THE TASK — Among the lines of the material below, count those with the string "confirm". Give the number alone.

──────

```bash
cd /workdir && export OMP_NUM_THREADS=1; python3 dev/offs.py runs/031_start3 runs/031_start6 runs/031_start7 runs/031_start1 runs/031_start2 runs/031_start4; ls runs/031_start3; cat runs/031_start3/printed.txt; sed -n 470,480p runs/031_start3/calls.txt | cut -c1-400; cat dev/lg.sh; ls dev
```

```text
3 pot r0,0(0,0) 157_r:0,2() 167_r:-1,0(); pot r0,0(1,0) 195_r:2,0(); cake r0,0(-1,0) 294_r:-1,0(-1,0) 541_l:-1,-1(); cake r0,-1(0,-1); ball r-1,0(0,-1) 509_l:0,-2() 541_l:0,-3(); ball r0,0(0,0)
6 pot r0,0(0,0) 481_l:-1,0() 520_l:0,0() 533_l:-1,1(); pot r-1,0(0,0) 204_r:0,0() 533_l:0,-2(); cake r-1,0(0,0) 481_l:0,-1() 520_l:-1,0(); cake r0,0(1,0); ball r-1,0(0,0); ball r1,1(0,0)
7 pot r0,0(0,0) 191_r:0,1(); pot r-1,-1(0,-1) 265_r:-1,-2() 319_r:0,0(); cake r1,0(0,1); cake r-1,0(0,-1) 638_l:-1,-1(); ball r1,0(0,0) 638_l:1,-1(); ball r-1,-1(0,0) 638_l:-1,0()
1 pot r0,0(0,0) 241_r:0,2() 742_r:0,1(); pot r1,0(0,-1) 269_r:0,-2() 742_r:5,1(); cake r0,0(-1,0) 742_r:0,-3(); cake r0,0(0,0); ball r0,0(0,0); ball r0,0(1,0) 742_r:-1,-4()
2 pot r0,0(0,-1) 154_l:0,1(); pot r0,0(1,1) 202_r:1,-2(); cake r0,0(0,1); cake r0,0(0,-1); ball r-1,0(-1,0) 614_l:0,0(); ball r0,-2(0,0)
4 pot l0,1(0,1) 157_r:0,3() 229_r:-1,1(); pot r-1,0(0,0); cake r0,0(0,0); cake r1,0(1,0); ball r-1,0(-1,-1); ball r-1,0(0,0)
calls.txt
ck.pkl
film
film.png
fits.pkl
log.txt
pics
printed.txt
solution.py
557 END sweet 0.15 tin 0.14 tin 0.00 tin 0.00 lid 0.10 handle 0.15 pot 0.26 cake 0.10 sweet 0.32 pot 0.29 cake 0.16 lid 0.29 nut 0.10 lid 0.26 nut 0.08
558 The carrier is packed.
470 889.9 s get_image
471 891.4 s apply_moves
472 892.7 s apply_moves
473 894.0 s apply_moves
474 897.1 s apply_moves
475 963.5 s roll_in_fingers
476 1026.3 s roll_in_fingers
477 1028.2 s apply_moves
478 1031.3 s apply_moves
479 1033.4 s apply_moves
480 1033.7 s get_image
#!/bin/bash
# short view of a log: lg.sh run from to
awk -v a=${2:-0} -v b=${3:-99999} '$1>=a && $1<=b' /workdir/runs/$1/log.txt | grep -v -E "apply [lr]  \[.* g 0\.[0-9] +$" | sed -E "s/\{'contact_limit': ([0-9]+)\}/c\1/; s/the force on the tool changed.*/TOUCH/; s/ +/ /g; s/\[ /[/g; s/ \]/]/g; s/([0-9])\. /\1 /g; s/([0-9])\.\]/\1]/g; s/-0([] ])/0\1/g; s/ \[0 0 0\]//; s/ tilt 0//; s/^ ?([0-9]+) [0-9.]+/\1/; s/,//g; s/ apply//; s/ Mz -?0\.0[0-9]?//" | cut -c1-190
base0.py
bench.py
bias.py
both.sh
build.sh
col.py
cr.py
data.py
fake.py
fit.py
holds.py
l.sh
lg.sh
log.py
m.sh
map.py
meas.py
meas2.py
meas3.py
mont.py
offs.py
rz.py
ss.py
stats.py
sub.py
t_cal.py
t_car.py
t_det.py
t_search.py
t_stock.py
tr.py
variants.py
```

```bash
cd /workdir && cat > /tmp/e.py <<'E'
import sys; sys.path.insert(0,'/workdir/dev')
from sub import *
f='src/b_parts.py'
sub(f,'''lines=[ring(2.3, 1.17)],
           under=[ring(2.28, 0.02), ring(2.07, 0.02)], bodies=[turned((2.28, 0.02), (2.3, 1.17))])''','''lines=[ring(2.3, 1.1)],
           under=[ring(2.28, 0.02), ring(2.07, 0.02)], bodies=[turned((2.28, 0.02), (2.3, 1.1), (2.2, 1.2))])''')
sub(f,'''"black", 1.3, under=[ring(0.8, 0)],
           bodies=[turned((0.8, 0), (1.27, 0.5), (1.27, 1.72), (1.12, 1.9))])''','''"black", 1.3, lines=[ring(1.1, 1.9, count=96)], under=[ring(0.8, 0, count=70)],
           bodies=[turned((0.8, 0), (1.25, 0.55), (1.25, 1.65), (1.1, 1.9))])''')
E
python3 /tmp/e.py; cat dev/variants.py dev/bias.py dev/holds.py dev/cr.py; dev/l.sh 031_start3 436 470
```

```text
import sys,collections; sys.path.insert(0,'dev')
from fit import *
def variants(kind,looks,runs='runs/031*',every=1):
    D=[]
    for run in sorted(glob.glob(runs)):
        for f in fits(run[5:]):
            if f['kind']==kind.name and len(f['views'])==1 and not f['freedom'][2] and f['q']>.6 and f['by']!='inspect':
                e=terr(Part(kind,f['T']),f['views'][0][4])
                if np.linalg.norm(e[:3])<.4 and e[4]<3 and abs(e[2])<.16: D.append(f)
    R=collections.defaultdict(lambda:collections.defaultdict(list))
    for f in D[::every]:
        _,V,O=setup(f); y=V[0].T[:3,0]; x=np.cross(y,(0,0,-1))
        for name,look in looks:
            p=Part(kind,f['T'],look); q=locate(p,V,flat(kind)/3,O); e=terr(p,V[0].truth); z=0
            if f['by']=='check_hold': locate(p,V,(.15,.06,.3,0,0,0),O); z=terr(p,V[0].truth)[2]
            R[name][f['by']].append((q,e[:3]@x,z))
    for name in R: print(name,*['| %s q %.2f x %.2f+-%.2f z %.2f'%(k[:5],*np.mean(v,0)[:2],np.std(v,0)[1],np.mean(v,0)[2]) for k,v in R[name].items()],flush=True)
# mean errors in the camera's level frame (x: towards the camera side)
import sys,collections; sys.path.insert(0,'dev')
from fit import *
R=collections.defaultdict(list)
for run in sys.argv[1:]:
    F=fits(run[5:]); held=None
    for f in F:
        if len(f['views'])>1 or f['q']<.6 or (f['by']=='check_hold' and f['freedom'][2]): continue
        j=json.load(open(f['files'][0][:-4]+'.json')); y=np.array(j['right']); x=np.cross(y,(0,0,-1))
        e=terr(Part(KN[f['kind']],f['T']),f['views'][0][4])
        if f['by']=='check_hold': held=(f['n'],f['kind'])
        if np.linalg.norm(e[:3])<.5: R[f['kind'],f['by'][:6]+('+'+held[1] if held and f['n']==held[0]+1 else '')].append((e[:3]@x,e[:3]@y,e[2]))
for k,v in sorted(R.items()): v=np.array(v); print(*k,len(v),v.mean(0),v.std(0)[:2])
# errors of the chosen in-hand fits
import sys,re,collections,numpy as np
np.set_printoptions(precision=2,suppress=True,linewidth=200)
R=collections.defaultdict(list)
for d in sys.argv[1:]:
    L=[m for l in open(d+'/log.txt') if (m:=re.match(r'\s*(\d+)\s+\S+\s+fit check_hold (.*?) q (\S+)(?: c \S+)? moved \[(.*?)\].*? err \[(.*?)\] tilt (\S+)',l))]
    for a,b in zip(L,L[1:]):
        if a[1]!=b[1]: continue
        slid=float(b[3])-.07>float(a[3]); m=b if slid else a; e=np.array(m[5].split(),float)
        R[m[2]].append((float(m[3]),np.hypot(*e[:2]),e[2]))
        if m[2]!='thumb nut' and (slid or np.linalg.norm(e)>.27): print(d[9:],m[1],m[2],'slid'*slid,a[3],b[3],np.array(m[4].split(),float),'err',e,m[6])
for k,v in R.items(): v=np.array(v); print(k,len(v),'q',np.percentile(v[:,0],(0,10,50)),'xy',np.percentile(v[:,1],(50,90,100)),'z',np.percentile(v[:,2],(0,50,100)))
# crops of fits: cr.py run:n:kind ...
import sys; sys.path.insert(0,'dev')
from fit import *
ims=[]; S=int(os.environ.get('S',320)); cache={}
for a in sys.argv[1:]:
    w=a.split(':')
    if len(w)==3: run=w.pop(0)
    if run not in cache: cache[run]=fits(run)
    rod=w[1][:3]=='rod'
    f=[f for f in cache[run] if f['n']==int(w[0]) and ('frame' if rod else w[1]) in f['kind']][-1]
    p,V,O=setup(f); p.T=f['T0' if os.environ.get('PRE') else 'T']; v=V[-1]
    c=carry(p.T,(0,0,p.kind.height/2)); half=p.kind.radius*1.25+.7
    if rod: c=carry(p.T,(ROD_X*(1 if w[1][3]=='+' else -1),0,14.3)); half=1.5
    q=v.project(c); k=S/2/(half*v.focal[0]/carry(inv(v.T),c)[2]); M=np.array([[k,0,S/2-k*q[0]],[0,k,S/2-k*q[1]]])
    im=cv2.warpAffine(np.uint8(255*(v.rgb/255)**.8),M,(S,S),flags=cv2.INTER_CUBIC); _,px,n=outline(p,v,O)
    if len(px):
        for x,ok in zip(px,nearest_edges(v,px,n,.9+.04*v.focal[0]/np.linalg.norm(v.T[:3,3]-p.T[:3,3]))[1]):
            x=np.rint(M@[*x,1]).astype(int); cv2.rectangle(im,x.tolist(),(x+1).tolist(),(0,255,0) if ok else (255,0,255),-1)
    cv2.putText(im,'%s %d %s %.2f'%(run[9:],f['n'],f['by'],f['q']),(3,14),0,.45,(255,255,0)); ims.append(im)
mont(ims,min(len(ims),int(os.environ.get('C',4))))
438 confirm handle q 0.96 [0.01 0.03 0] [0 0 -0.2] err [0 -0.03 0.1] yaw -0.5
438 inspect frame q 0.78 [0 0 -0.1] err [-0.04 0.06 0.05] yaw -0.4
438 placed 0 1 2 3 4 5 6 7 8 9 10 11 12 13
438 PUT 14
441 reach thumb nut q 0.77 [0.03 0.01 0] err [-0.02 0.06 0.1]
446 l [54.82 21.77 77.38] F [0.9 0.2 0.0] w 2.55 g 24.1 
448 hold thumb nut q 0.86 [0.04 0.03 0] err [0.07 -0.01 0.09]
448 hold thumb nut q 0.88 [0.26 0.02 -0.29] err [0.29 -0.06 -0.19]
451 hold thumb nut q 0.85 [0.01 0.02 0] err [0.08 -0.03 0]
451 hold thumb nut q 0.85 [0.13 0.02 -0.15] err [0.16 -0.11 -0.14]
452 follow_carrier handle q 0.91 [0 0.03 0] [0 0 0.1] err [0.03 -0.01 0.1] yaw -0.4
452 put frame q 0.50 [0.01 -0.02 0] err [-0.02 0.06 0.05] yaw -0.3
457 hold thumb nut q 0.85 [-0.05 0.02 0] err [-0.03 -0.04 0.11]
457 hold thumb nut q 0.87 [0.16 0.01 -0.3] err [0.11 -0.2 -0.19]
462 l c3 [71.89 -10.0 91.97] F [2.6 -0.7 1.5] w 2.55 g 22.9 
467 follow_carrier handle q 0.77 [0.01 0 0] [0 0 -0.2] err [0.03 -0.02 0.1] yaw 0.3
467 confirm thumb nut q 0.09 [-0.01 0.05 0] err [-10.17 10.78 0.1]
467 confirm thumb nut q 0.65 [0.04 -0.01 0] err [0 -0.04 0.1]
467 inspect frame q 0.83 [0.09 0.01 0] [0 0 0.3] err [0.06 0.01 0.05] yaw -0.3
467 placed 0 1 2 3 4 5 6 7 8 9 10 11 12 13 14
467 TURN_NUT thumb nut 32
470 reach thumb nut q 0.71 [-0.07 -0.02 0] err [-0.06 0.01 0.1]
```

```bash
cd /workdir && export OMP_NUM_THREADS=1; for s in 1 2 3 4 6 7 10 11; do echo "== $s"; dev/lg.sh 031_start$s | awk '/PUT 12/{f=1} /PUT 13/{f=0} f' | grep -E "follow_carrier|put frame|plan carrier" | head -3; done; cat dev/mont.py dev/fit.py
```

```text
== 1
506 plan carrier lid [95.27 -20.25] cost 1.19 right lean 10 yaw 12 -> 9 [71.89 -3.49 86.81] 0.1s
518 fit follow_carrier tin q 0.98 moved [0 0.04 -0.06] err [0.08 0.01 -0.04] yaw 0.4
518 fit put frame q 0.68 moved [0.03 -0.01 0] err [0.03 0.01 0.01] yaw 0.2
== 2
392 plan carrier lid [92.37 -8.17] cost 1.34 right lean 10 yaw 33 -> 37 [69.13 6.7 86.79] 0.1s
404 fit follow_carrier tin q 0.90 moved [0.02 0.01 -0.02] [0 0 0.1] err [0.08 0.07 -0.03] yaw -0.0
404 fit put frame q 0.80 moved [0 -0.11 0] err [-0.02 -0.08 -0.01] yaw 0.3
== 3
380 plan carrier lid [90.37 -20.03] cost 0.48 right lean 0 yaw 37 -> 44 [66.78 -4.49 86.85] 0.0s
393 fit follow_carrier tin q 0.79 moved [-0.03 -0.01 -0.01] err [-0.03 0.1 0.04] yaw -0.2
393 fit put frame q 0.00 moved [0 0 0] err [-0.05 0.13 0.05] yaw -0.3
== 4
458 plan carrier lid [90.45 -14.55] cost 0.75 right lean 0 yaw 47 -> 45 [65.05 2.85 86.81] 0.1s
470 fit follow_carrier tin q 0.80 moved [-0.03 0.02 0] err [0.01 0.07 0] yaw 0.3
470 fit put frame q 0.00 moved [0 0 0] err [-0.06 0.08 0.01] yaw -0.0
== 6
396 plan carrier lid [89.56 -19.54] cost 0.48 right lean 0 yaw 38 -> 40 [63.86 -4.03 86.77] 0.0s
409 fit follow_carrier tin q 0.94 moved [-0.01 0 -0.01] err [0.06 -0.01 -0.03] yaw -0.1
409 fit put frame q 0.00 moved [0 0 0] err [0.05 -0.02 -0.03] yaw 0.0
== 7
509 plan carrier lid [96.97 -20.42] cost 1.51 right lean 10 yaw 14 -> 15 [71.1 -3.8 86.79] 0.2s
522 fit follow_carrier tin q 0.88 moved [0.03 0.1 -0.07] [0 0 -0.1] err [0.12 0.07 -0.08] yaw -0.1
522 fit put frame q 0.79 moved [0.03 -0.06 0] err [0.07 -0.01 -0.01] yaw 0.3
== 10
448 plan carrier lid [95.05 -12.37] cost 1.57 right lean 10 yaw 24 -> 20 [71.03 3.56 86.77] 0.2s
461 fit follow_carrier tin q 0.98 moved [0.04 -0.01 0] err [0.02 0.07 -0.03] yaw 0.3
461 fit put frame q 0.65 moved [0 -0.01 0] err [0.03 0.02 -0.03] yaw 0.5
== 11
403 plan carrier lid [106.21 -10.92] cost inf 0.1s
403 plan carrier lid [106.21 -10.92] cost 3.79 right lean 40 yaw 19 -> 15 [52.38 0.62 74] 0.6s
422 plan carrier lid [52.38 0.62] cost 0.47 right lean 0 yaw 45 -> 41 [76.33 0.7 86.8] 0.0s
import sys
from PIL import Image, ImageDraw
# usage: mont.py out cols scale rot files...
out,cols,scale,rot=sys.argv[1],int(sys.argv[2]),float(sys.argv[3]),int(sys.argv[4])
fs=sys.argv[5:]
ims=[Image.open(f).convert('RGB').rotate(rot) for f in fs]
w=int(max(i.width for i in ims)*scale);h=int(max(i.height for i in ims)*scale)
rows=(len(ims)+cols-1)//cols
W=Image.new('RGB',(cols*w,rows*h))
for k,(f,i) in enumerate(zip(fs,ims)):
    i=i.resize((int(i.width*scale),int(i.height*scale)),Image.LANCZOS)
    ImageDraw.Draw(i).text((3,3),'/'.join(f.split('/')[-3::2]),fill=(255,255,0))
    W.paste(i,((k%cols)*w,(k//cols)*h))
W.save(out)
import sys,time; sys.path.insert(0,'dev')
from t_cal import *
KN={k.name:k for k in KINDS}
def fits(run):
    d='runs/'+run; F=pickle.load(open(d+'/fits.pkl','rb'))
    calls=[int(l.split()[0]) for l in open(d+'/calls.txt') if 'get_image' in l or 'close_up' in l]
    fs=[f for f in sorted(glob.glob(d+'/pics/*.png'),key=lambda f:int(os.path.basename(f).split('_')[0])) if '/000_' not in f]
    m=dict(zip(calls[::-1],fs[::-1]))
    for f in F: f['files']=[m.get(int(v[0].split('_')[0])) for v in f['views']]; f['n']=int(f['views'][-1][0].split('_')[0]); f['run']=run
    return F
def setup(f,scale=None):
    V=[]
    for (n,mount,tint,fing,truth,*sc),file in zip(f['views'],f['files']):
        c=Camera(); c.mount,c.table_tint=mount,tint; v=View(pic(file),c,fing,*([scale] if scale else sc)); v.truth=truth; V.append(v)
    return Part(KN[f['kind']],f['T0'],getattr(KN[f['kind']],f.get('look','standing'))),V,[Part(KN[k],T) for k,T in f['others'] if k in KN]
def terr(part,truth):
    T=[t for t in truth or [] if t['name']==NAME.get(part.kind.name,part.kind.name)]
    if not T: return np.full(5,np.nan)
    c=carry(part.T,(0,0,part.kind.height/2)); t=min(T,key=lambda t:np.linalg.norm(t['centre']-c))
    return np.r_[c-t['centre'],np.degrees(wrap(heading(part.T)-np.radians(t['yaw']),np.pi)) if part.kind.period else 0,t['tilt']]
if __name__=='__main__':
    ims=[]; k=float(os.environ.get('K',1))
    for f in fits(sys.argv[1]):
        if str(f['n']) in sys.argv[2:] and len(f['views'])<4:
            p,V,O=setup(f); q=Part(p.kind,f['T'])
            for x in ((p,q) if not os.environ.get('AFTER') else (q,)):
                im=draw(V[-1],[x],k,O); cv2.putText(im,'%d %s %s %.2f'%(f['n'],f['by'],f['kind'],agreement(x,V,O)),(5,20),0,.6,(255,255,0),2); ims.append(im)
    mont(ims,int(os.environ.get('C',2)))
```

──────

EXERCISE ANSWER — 3